Para oferecer segurança ao seu público e seus colaboradores, a entrada acontecerá mediante agendamento on-line via Eventim e com limite de acessos e de quantidade de pessoas nos espaços do prédio. O uso de máscara é obrigatório, assim como a disponibilização de álcool em gel, conforme determina o decreto da PBH. Os ingressos devem ser emitidos pelo site ou app Eventim com apresentação do QR Code na entrada do CCBB.

Modernidade – Planejada para substituir a antiga cidade colonial, Ouro Preto, Belo Horizonte se impõe como signo do desenvolvimento urbano planejado ao incorporar as inovações  impostas pelos novos tempos, numa modernidade que se anunciava na virada do século, rompendo a hegemonia quase absoluta do colonial, barroco e rococó portugueses.
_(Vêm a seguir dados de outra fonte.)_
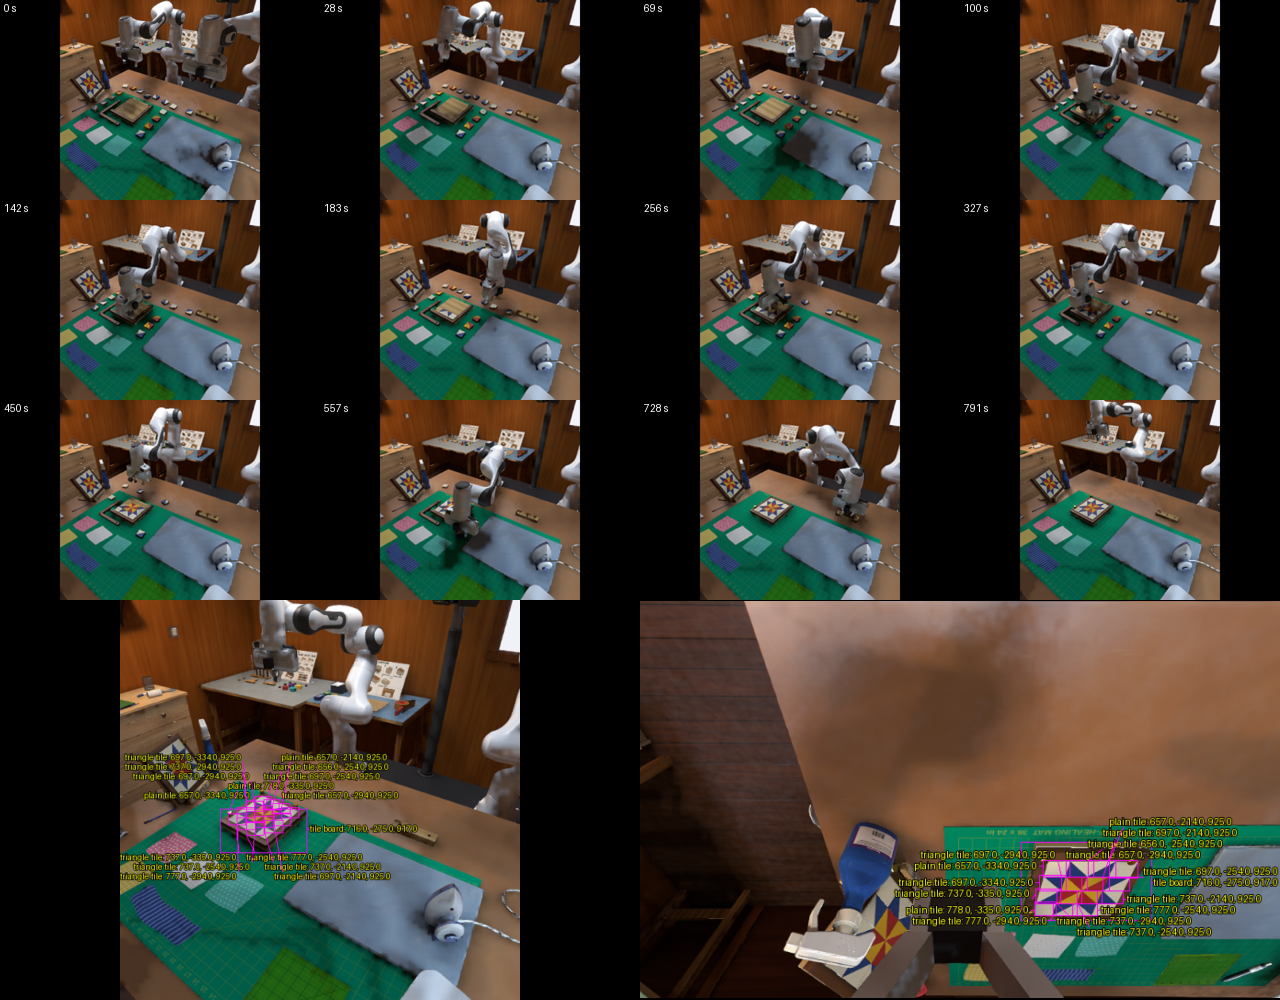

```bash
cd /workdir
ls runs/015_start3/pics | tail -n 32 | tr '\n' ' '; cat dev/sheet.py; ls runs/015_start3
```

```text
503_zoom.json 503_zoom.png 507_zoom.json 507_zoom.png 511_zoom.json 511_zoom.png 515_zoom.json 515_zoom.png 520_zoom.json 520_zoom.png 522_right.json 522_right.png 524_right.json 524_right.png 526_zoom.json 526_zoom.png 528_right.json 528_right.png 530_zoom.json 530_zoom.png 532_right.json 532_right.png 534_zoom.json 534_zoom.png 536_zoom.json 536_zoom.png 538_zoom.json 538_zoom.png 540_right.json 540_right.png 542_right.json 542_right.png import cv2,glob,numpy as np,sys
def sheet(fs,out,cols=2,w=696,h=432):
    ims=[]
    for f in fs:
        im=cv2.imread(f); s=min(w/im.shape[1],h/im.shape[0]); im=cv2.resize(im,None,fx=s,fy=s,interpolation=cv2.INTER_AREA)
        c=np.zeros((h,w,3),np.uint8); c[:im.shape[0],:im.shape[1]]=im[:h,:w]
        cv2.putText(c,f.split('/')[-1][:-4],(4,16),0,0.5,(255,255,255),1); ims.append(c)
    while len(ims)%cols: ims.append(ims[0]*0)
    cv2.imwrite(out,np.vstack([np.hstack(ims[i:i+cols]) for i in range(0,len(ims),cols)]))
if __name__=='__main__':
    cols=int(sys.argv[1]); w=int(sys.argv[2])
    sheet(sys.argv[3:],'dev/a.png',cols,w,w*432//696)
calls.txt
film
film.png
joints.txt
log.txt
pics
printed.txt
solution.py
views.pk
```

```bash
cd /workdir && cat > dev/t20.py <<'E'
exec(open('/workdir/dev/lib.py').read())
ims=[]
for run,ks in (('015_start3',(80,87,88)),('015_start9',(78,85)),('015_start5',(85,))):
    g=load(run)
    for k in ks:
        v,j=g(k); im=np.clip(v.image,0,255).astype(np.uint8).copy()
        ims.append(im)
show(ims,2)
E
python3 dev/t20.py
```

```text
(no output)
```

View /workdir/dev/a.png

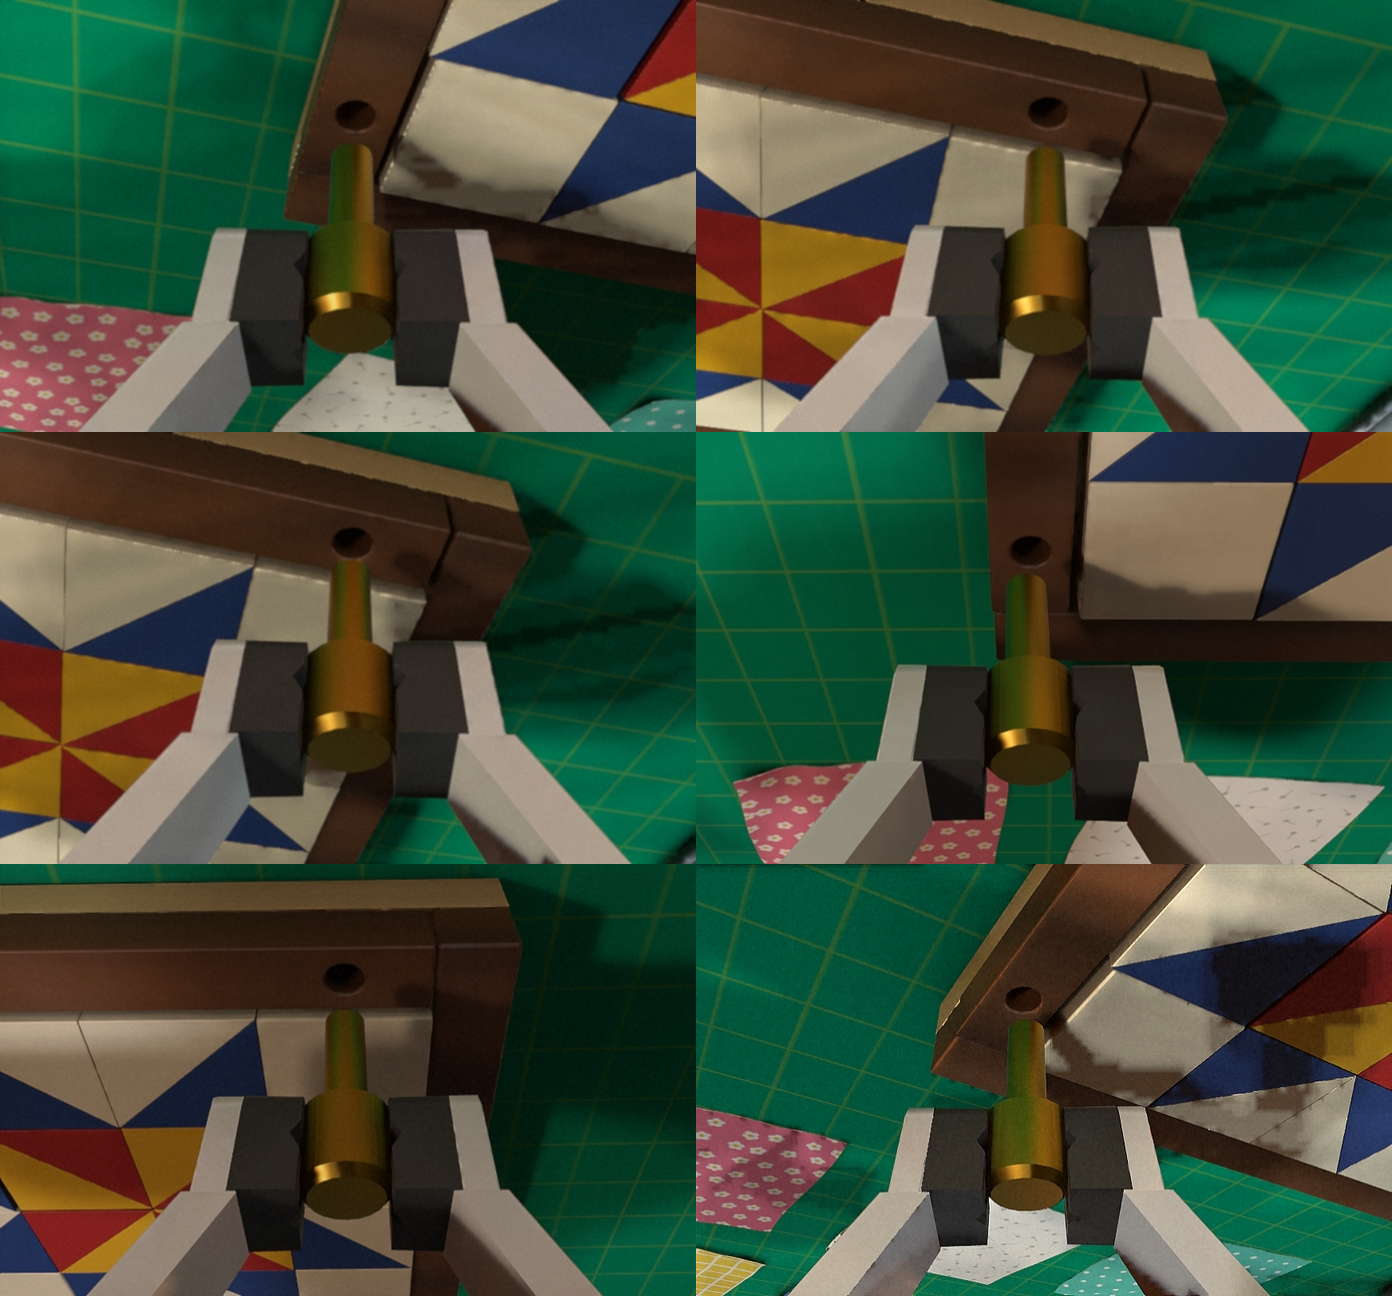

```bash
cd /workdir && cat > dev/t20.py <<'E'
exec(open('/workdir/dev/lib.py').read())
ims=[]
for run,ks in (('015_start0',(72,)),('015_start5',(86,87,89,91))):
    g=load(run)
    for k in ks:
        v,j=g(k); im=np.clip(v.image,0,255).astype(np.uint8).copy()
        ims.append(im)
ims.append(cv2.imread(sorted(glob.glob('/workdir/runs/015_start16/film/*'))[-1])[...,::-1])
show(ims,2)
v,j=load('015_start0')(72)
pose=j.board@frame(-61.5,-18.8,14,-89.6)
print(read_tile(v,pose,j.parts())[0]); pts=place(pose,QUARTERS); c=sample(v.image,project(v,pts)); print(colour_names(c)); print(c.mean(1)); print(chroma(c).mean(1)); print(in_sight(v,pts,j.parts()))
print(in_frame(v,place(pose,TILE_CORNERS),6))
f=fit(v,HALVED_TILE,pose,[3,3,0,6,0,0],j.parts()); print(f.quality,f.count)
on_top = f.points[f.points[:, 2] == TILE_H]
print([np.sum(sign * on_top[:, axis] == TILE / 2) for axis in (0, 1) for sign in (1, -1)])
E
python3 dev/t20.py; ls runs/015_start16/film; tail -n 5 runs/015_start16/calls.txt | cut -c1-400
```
“Belo Horizonte surge como uma cidade moderna e, como tal, infiel a si mesma. Contar a história da sua arquitetura é nada menos que evocar a própria construção da cidade, deter-se nas modernidades que, em sucessão, vêm demarcando seu território. No arco que cobre do ecletismo ao pós-moderno, presencia-se a retomada de um frutífero diálogo com a tradição, passando do déco ao modernismo na produção de diversas imagens da modernidade que lhe imprimem significativa marca”, destacam os curadores.

A imigração estrangeira para Minas Gerais faz parte do contexto geral de imigração para o Brasil, que aconteceu entre o fim do século XIX e início do século XX. Segundo as estatísticas oficiais – certamente os números reais foram bem maiores –, entraram em Minas Gerais 61.260 imigrantes entre 1894 e 1897, sendo que 50 mil eram italianos.